Charro Days Parade Elizabeth Street     Charro Days makes me happy to live en la frontera. Teenagers too cool to read come to school dressed in native Mexican caporals and anguila boots. Their jangling galas harken back to the first Charro Days some 71 years ago. Charro Days celebrates Frito Pies and tostadas, the indiscernible difference between American tejano music and Mexican norteño songs, the wild festivity of a good grito, the seamlessness of real integration.

    Charro Days, Inc., is a sister-city celebration between Brownsville and Matamoros. With the three bridges and shared population between them, these two cities flow into each other like the lazy Rio Grande which separates them. Parades march through both cities, celebrating life and bi-cultural peace on the border. Sombrero Fest brings several of the best tejano bands to Brownsville, while tacquerias flout their best flautas, tacos, menudo, enchiladas, pozole, elotes, carne asada, barbacoa….

    This local festival flies in the face of the 2006 Secure Fence Act. This act, which calls for the construction of 700 miles of border wall, some of which will cleave Brownsville from Matamoros, cannot have been made by people who have celebrated Charro Days in Brownsville or Matamoros. No longer is Matamoros a potential haven for drug lords; no more is Brownsville the poorest city in the nation. For these few days, these cities are united in celebrating their history, their interconnectedness, their “inescapable network of mutuality.” The laughter, the bilingual children dancing in the streets, the cowboy hats and Mexican mariachi bands – what place does a wall have here? Even Democratic candidate Hillary Clinton weighed in on the wall’s effect on this tradition, saying, “”It is troubling to me that our country’s current border security plan threatens a South Texas tradition historically created to celebrate the sharing of cultures. As I discussed during the debate at the University of Texas at Austin last Thursday, I believe we need to re-evaluate the border wall as it is currently being implemented.” (Brownsville Herald)

 

    Coming from New York, I thought it strange at first that Brownsville schools do not celebrate Martin Luther King, Jr. Day. I longed for a special day to honor my personal hero, and I wanted the chance to talk to my students about this supremely important figure of nonviolence and social activism. I could not understand why a celebration called Charro Days was replacing the MLK Day of Service I had always known.

    While Brownsville could certainly use a day of service, I now feel Dr.
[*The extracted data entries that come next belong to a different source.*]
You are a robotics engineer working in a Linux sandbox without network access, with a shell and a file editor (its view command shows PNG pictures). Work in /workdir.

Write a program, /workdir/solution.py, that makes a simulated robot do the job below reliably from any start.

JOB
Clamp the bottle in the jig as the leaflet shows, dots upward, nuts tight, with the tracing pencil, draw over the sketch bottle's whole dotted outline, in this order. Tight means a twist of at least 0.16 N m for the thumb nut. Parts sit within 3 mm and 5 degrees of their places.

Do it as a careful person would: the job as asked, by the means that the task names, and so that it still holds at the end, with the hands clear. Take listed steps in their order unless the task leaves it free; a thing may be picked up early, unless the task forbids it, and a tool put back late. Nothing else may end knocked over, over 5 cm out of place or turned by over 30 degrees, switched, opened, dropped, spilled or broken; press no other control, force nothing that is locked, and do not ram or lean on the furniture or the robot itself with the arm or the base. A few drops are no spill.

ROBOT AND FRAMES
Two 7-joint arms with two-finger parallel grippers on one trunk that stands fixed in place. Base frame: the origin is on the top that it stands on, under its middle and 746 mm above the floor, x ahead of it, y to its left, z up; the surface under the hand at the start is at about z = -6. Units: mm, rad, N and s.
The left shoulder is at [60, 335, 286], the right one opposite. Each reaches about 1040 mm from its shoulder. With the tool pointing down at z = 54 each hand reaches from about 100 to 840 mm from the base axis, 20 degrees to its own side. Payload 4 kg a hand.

King would revel in the Charro Days’ festivities. Charro Days celebrates his concept of the Beloved Community. For one day, Mexicans and Americans join together to make real the idea that, “Anyone who lives inside the United States can never be considered an outsider anywhere within its bounds” (Martin Luther King Autobiography 189). The single garment of destiny Dr. King envisioned looks like a charra outfit worn by Mexicans and Mexican-Americans alike. In Sombrero Fest’s jubilation or the tremendous optimism of the Children’s Parade, King’s dream is realized as little white girls and little white boys hold hands with little brown boys and little brown girls. Immigrant and resident, legal and extralegal – none of these terms matter as the sounds and tastes of Matamoros and Brownsville mix in the February air.